The NLRB rang in the New Year by examining what constitutes an impression of unlawful surveillance. In Dignity Health d/b/a Mercy Gilbert Medical Center, 370 NLRB No. 67 (January 6, 2021), the Board reaffirmed helpful guidance for employers regarding the dos and don’ts in the context of union organizing campaigns.
Specifically, the Board held that a supervisor violated Section 8(a)(1) of the Act by creating the impression of unlawful surveillance when she told an employee that she was aware of his union involvement, but otherwise failed to provide context as to where or how the information was obtained. The Board also found that persistent questioning of an employee pertaining to the union by high-level management constituted unlawful interrogation under the Act.
In July 2018, the employer – a hospital and healthcare facility operator – began receiving reports of union activity by employees, and commenced a responsive information campaign regarding why it believed unionization was inappropriate for its employees.
At an employer-held meeting on the issue of organizing, a supervisor “outed” an employee as having been contacted by the union and being involved in the organizing. To that point, the employee’s union activity was largely unknown. The employer learned of the activity through video supplied by another employee, but did not reveal that to the employee who was outed.
One month later, the employer approached that same employee at his workstation and repeatedly asked him about his union involvement. When the employee denied his union affiliation, the employer began repeatedly asking him to confirm his name – noting each time that the same name had been flagged as the culprit of the union organizing efforts. Following this incident, the employee sent a group email accusing the employer of unlawfully inquiring into his organizing efforts.
The union then filed an unfair labor practice charge. The ALJ ruled that the employer violated the Act by giving the unlawful impression of surveillance and by interrogation.

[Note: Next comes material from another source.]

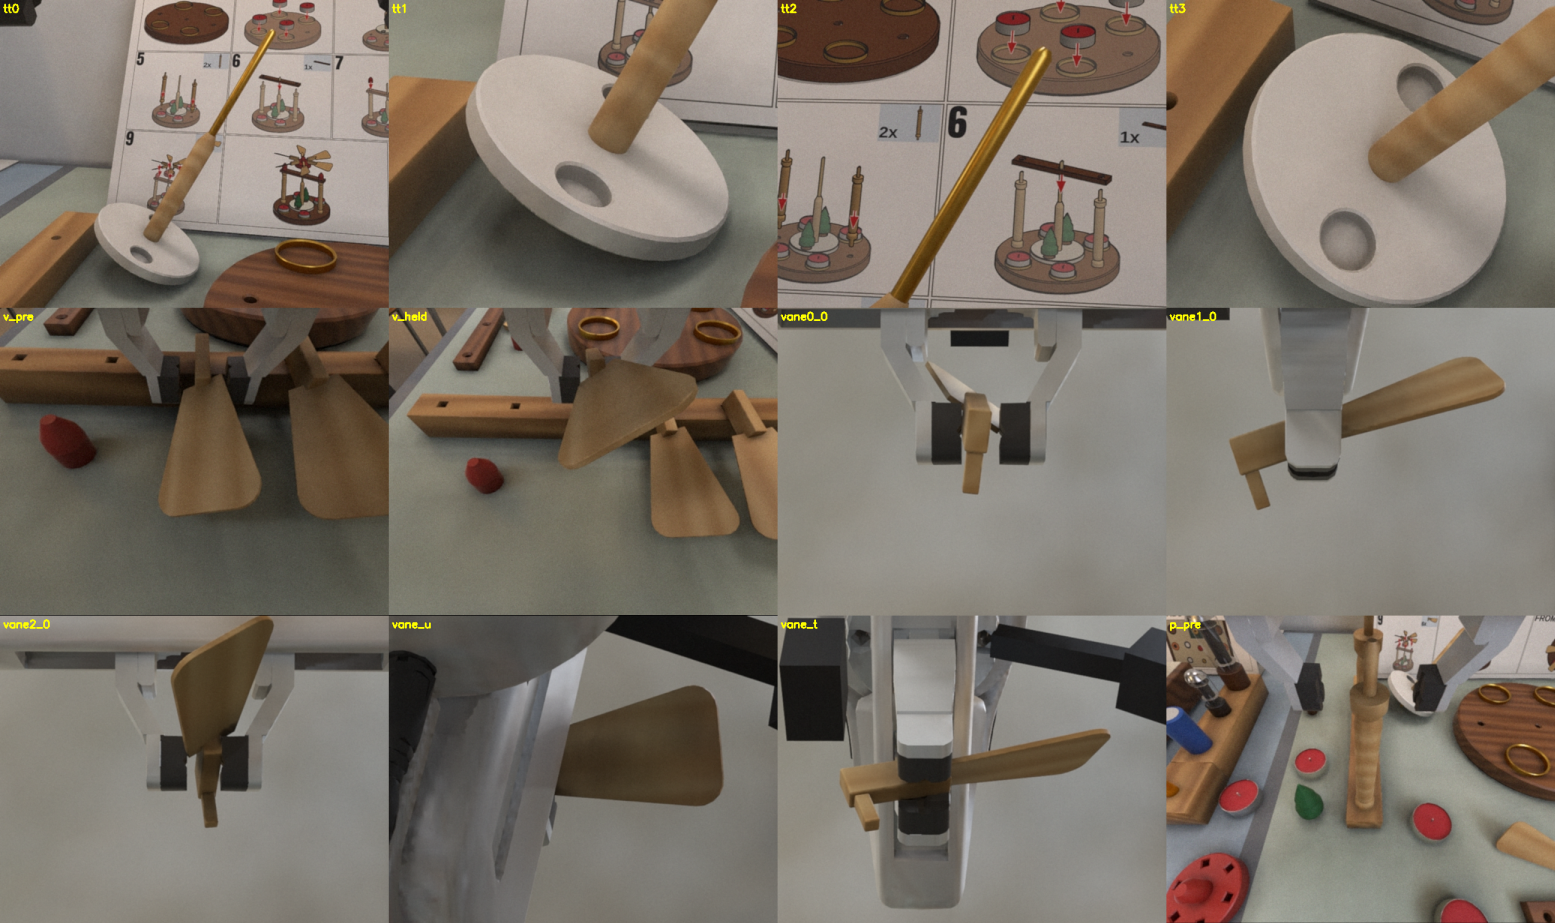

Board Held the Employer’s Failure to Identify Its Source of Knowledge Provided Reasonable Grounds to Support Impression of Surveillance
The NLRB General Counsel asserted that the employer’s conduct unlawfully created the impression that the employee’s protected activity was being unlawfully monitored. In response, the employer argued its conduct was merely a vague gesture that could not reasonably create the impression of unlawful surveillance.
The Board disagreed. Drawing on a 2007 Board decision, the Board explained that, “[w]hen an employer tells employees that it is aware of their protected activities, but fails to identify the source of this information, an unlawful impression of surveillance is created because employees could reasonably surmise that employer monitoring has occurred.” Conley Trucking, 349 NLRB 308, 315 (2007).
The Board concluded that it was reasonable for the employee to conclude that the employer’s knowledge had come from surveillance, since the supervisor failed to otherwise identify the source of her knowledge after singling out the employee during the pre-shift meeting.
The Board Also Found That Repeated Questioning by Management Constituted Unlawful Interrogation
The complaint also alleged that senior management violated the Act because it unlawfully interrogated the employee, by asking him repeatedly if he had heard about the Union, and if he was the individual who was flagged as the union organizer.
The Board agreed, finding that, based on the totality of the circumstances, the employer’s conduct was reasonably likely to restrain, coerce, or interfere with the employee’s right to engage in protected, concerted activity. In so deciding, the Board noted that while the questioning took place in a public area – the employee’s workstation – it remained unduly coercive due to the nature of the repetitive questioning, the insistence that the employee admit his affiliation or guilt, and the power imbalance between the parties involved.
This decision provides important guidance to employers as to when their conduct may tend to interfere with employees’ exercise of protected, concerted activities – which is particularly apt during a union organizing campaign.
First, the allegation of “impression of surveillance” is one of the more nuanced unfair labor practices. Under such an allegation, the employer is attempting to provoke a reaction by letting the employee know about his or her union activities. When addressing an employee’s union affiliation or organizing activities, the employer should not withhold the source of the information, as doing so likely will create the impression that the employee’s activities are being monitored and the employee is being subjected to unlawful surveillance.
Second, unlawful interrogation by employers – which also violates the Act – need not be confined to “closed door” conversations in formal settings. Rather, the test for interrogation is based on the totality of the circumstances, taking into consideration the power imbalance between the parties, the repetitiveness of the questioning, and the length of time over which the questioning took place. Employers should thus avoid persistent questioning of employees with regard to their protected, concerted activities.